Another achievement credited to Dr. Bisht is the conservation of several Indian national monuments. During his stint as the Deputy Director stationed in Haryana, he was instrumental in the conservation of 11 monuments in Narnaul, the place where one of the first battles of Indian Rebellion of 1857 was fought by Pran Sukh Yadav and Rao Tula Ram against the British. He has assisted in the prelimniery survey and research of Ta Prohm, the Cambodian temple of 12th century. He was also involved in the conservation activities of several monuments in other north Indian states.
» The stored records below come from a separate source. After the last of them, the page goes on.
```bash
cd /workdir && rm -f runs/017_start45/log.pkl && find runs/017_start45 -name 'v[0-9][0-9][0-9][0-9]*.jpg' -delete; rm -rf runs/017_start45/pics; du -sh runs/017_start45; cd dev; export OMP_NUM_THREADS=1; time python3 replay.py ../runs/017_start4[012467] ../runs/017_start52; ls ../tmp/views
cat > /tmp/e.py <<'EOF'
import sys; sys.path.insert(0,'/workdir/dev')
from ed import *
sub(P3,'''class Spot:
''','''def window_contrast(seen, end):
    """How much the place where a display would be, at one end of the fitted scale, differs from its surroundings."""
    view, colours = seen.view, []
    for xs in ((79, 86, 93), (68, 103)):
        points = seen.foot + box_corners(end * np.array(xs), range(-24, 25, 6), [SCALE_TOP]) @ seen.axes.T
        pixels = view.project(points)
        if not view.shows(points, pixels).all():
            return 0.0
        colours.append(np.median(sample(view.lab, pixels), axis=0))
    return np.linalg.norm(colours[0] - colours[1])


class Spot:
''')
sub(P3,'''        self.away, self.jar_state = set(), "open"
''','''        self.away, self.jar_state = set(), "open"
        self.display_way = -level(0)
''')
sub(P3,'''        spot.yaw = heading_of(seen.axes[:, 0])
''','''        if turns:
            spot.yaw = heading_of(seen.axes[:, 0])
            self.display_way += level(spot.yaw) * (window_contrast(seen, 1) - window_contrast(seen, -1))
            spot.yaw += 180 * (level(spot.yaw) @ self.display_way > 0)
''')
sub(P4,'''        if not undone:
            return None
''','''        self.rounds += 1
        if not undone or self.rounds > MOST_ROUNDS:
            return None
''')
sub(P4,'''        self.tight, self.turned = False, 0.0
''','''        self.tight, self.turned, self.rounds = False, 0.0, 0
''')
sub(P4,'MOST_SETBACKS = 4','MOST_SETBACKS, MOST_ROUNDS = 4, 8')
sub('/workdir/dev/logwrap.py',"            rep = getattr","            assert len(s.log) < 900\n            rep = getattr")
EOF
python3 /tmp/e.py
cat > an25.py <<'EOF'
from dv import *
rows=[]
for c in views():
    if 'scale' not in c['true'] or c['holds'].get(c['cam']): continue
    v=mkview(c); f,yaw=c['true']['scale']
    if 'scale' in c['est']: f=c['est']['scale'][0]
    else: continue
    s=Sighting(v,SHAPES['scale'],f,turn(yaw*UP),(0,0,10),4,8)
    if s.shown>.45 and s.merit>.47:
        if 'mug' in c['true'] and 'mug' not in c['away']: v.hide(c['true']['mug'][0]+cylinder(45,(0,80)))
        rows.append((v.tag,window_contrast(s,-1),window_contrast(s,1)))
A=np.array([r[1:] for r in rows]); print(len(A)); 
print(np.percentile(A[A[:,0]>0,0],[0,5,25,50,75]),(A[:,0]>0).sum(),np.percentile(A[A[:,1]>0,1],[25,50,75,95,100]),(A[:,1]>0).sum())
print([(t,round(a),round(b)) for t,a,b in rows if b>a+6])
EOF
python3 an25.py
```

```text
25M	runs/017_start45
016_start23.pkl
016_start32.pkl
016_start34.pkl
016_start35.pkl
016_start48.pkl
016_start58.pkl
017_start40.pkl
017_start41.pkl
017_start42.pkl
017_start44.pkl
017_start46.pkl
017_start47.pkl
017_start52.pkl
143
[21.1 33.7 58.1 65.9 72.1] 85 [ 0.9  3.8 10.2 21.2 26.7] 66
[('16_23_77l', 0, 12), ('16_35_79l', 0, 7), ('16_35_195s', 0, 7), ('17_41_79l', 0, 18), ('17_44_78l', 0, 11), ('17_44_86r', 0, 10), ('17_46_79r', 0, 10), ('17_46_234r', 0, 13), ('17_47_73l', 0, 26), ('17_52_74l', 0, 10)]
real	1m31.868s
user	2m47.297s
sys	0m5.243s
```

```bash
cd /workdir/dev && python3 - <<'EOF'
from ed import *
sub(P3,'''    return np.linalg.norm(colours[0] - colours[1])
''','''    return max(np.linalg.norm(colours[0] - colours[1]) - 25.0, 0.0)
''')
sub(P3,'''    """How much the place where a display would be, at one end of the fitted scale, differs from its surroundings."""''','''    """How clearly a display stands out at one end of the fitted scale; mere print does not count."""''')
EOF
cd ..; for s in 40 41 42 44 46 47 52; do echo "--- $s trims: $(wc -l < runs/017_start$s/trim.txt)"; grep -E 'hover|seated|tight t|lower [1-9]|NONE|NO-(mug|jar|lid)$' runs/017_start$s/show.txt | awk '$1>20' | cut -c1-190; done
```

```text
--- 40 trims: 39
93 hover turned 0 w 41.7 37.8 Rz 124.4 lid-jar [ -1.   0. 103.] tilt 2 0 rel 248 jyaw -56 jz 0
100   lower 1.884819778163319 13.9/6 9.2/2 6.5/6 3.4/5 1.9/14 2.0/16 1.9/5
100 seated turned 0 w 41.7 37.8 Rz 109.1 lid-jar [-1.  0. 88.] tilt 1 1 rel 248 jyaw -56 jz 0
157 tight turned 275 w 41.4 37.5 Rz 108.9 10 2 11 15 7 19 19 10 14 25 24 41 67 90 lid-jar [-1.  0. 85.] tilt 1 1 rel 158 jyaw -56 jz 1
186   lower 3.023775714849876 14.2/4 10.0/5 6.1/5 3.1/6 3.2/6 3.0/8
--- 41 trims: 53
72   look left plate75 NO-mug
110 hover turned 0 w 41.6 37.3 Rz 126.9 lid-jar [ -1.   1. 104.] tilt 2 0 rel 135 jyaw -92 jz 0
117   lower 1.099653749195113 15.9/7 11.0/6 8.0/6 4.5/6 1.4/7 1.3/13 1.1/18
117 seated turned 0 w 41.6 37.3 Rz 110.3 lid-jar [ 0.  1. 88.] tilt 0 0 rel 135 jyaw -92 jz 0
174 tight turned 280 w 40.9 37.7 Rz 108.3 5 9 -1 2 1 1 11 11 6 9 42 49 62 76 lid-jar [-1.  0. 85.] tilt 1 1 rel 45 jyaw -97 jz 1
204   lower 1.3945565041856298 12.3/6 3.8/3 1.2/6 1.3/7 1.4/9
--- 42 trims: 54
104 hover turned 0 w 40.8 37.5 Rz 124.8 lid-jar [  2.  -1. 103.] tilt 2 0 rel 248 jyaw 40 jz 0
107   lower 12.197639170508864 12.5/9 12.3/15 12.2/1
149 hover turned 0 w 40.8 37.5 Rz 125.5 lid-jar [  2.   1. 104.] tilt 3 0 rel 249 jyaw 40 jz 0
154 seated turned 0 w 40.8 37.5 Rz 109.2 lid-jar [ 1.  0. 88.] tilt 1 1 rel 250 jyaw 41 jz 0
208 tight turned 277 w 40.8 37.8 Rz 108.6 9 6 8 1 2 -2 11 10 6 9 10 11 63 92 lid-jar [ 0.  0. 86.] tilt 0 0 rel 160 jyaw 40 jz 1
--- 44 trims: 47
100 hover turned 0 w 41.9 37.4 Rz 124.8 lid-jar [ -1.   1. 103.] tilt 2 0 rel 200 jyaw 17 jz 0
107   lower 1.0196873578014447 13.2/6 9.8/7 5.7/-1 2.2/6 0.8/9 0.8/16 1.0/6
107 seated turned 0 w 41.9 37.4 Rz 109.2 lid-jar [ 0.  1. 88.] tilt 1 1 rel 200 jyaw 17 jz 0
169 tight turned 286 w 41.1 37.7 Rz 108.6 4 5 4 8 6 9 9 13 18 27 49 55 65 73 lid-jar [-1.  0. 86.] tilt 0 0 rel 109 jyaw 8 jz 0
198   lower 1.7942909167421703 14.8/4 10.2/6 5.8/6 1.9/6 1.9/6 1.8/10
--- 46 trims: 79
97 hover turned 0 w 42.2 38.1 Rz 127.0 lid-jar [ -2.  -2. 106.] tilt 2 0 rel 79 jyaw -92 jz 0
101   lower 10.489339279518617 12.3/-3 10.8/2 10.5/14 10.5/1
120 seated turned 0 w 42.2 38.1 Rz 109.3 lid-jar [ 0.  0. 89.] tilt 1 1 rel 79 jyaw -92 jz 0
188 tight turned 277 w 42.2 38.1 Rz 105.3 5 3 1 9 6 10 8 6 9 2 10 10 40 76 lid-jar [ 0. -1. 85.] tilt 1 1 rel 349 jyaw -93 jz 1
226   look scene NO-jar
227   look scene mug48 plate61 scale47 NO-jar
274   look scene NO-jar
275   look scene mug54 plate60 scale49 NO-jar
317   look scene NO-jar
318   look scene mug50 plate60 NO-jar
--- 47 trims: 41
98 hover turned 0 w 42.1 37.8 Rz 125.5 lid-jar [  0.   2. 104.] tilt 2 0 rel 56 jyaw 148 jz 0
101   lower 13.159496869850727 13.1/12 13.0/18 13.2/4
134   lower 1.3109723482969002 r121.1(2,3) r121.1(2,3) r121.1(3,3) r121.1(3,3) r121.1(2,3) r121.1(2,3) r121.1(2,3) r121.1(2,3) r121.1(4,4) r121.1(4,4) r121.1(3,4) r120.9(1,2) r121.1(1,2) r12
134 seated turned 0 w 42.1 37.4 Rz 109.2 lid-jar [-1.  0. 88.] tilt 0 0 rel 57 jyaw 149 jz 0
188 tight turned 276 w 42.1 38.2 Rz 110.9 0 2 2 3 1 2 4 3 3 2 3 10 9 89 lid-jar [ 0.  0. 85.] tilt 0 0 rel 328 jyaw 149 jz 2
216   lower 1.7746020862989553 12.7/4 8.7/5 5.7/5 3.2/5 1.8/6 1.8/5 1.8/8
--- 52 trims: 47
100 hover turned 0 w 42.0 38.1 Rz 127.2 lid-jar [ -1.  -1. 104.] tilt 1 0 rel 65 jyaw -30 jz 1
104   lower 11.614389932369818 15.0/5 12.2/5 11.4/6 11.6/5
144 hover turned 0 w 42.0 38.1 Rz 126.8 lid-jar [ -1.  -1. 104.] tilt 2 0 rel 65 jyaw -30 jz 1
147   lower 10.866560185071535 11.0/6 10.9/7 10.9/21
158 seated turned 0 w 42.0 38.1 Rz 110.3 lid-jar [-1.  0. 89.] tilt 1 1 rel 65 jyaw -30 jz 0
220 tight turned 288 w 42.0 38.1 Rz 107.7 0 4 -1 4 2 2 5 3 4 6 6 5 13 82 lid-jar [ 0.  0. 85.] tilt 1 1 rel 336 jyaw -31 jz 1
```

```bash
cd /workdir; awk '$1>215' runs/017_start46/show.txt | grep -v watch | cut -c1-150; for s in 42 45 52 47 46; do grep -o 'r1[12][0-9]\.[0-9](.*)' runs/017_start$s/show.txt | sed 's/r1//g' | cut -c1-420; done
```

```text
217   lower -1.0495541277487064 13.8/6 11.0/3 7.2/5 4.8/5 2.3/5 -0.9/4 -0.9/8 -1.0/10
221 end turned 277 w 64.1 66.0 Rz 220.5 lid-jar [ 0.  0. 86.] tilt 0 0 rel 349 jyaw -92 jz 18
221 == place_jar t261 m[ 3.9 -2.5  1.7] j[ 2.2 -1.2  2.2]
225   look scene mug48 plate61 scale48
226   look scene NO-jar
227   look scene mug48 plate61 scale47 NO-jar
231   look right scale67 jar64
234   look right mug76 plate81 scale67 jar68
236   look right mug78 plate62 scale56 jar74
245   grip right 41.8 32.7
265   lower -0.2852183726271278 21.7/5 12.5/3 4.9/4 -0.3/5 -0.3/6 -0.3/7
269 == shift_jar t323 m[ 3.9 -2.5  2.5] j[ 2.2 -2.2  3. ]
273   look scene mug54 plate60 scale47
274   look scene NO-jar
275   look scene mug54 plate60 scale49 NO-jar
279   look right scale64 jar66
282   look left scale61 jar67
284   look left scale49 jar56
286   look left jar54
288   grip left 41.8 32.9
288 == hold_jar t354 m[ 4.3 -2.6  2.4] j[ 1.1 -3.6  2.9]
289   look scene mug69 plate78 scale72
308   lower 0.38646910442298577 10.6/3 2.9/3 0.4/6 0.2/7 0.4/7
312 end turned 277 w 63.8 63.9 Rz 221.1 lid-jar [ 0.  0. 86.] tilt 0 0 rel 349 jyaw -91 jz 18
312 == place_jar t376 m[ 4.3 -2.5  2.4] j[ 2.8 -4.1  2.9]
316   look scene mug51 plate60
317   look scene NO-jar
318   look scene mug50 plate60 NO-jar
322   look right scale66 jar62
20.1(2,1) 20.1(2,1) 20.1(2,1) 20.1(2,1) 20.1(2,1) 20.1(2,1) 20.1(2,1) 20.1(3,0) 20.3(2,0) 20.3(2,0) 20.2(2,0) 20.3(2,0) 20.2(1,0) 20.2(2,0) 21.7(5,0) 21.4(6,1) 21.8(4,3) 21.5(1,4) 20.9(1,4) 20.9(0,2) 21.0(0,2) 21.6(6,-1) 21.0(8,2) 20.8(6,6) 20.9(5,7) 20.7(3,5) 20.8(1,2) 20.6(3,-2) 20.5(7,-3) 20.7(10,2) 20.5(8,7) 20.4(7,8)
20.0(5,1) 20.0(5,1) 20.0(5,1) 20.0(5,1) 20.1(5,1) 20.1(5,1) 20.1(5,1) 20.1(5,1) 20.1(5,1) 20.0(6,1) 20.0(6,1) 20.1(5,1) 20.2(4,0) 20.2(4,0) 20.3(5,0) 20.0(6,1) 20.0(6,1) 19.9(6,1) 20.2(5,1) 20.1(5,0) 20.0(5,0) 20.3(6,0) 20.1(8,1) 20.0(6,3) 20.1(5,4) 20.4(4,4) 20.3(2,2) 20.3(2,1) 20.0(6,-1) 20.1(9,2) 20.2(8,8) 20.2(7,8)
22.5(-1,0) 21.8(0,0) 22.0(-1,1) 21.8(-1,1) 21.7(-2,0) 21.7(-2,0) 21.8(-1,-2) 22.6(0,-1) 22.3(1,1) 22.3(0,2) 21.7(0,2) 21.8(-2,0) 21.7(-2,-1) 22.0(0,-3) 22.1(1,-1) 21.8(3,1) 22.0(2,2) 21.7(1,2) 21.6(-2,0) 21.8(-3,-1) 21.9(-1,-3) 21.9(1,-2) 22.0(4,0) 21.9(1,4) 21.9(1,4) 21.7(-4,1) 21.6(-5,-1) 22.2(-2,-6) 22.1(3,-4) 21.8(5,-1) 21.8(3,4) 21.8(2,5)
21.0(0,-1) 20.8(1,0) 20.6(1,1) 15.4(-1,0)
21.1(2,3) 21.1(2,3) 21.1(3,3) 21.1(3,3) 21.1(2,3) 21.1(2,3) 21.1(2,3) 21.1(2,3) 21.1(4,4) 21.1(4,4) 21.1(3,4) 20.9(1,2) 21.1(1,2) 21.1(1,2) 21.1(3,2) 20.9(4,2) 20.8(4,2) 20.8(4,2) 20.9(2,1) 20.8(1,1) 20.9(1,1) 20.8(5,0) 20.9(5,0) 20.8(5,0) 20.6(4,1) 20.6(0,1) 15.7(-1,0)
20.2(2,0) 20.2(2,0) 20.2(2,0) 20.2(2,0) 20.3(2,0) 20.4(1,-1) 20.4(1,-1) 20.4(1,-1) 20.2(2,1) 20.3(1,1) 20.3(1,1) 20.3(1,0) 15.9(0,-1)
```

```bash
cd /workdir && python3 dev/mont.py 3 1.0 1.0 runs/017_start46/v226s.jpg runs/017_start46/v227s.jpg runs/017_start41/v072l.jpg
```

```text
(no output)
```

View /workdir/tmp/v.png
Another area of work of Dr. R. S. Bisht was in setting up and maintenance of museums across the country. He was involved in the establishment of Swatantrata Sangram Sangrahalaya museum at Red Fort, Delhi, Vishveshvaranand Vedic Research Institute museum in Hoshiarpur and the museum at the Department of Archaeology and Museum in Chandigarh. He has contributed towards the renovation, rearrangement and redesigning of museums at the Darbar Hall in Sangrur, Punjab, Darbar Hall, Old Fort, Patiala, Ratnagiri and Ropar. He has also played part in conducting several exhibitions such as the ones at Sultanpur Lodhi, Kurukshetra, Kamagata Maru nagar, and Rani ki vav, special displays of excavated materials from Banawali and Dholavira and an exclusive exhibition of Neolithic, Copper-Bronze age and Megalithic Cultures of India since Independence held at the National Museum, New Delhi, on the sidelines of the World Archaeological Congress of 1994.
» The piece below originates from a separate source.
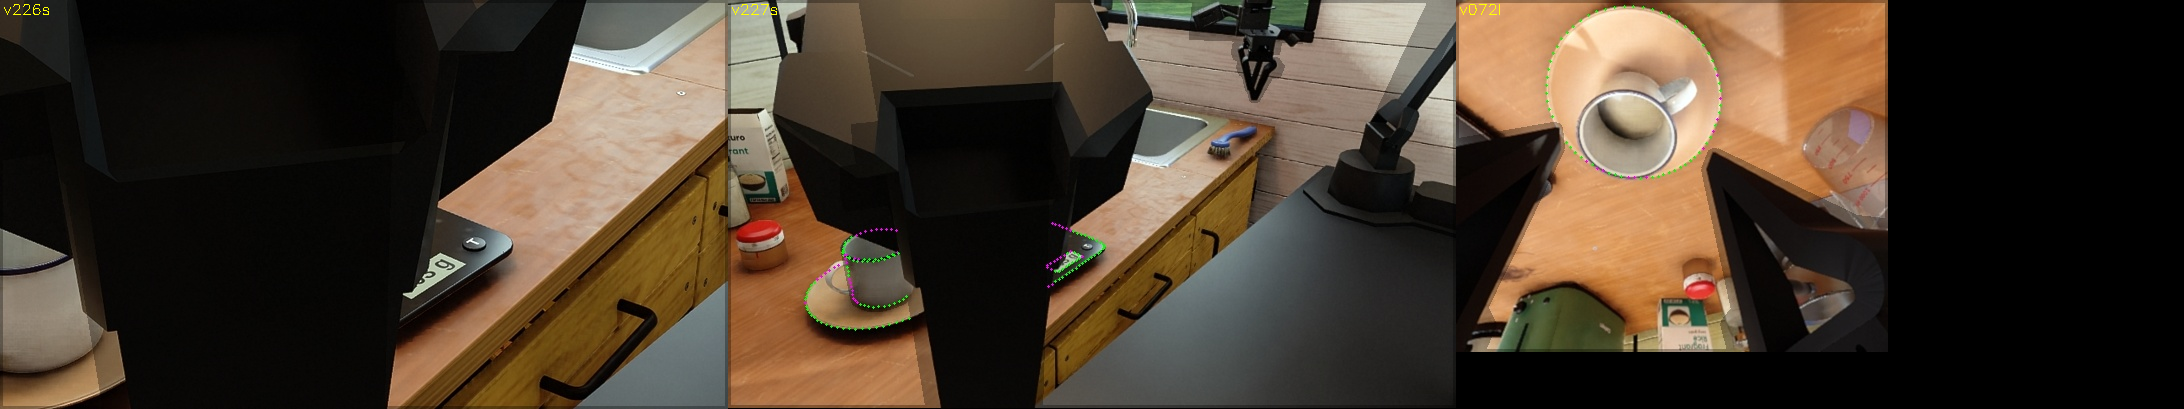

Dr. Bisht is also known to have contributed towards the dissemination of knowledge by way of his activities in the realm of teaching. He was instrumental in designing training programmes, both class room and field trainings for the Archaeological Survey of India. He has also taught at the Institute of Archeology, New Delhi during a period from 1986 to 1997. He has also delivered special lectures at various colleges and institutes in India and once, in Sharon, Connecticut, USA, in 1992, when he delivered a lecture on Dolavira on invitation from the Association for Harappan Studies, USA. Dr. Bisht has also published several research articles. A New Model of Harappan Town Planning as Revealed at Dholavira, Kutch: A Surface Study of its Plan and Architecture, being a notable one.

==Positions held==
During his career, Dr. Bisht held many positions in varying capacities. He was the Secretary of the Central Advisory Board of Archeology, Chairman of Committee of Experts for the Customs Department in Kandla and the Co-ordination Director of the multi disciplinary interim presentation on Ajanta and Ellora by the Geological Survey of India. He has served on the academic committees of Kumaon University and Kurukshetra University and Jnana Pravaha, the Centre for Cultural Studies and Research, Varanasi. He is a former member of the Indian Council of Historical Research, review committee of National Institute of Oceanography, Goa, Deccan College Post-Graduate and Research Institute, Pune, International Experts Panel Committee of Ajanta - Ellora Conservation and Tourism Development Project and the Committee for Re-organization of Department of Archeology, Museums and Archives, Government of Bihar. He was a member of the screening and evaluation committees of the Four Great Civilizations of the World: Indus Civilization exhibition, Mathura Objects and the South Korea Exhibition, in 1999, besides being a member of the Indian National Trust for Art and Cultural Heritage (INTACH) and the Indira Gandhi Rashtriya Manav Sangrahalaya, Bhopal.

==Awards and recognitions==
The Government of India, in 2013, honoured Dr. Ravindra Singh Bisht, by awarding him the civilian honour of Padma Shri. He is also a recipient of the Acharya Narendra Dev Alankar, awarded to him, in 2013, by the Acharya Narendra Dev Shiksha Nidhi Evam Jan Niyojan Ayog, Uttar Pradesh, India.